SEOUL.- Gagosian announced 좋은밤 Good Night, an exhibition of new paintings by Harold Ancart. The opening took place on April 3, 2025, at APMA (Amorepacific Museum of Art) Cabinet, a project space in the headquarters of Amorepacific.

Ancart’s paintings portray the natural world and built environments. Alluding to a range of art historical sources and often characterized by abstract passages of color, his most recent works aim to develop a connection between the landscape and the inner self.

The works on view concentrate on nocturnal scenes. In two of the canvases, bodies of water are framed by dark skies and rock formations. Two further compositions are arrangements of trees and other plants, while the titular work returns the viewer to a constructed environment.

For Ancart, the subjects of his paintings often serve as “alibis” for him to experiment with paint and color. The paintings in 좋은밤 Good Night blur the boundaries between figuration and abstraction: “Objects and their surroundings do not appear as clearly defined when lit up by moonlight, the stars, or a streetlight as they do during daytime. Where one doesn’t perceive clearly, one must be perceiving differently. In the shadows, things seem to be more susceptible to metamorphosis,” says the artist.

In Sleeping Tree (2025), a single tree stands at the center of the composition. The mottled dark blue of its cloudlike foliage merges into the sky behind it as a dense, multihued cluster of other plants rise from the soil beneath.

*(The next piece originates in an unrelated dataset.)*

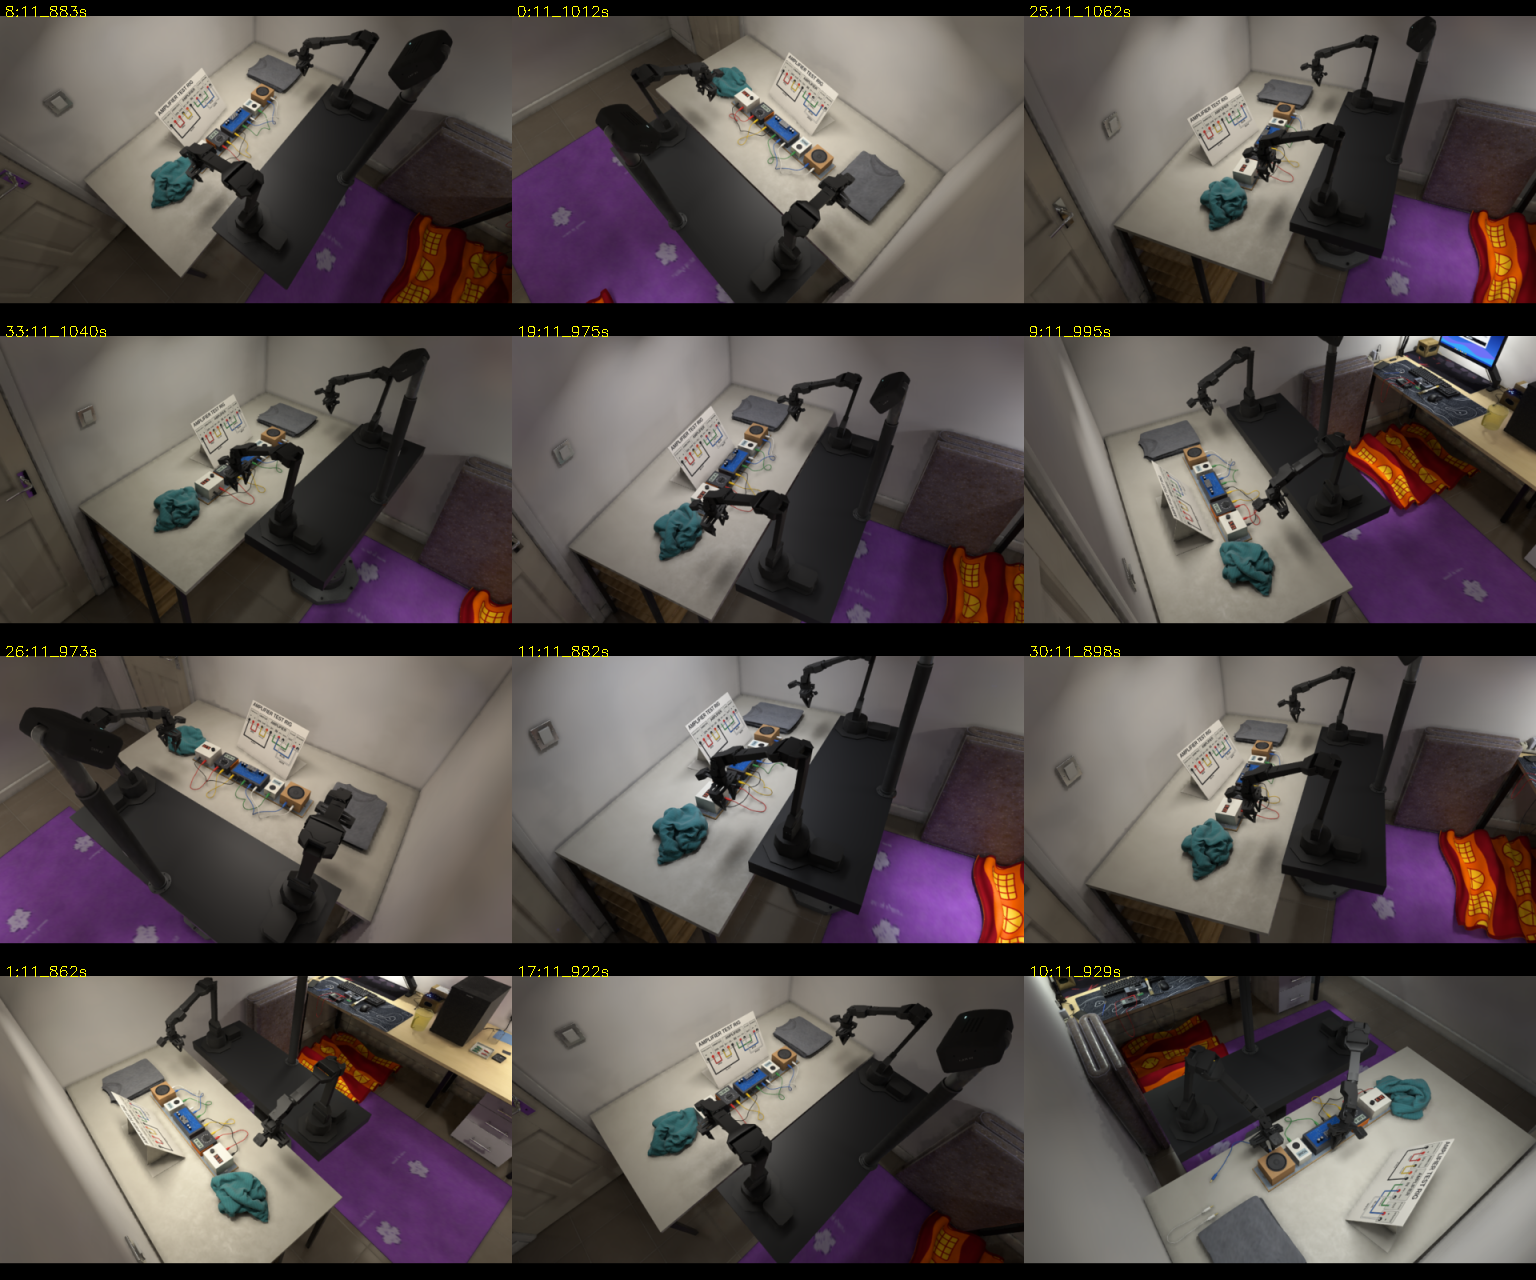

In another work, Field and Dawn (2025), a tree is shadowed by several smaller ones against a diffuse horizon that glows orange and white. In the two seascapes, respectively titled View and Grand View (both 2025), Ancart focuses the viewer’s attention on an identical scene in which subtle color combinations shift as if traveling in time from the early evening deeper into the night.

Finally, in Good Night (2024), Ancart juxtaposes the pink blossoms of a tree that stands outside a house with fragments of the landscape paintings—surely his own—that hang on the wall inside. As in the other works on view, dark blue splotches interrupt the surface of this work. This effectively conjoins the scene’s different elements and serves as a reminder of the constructed nature of this and every work of art.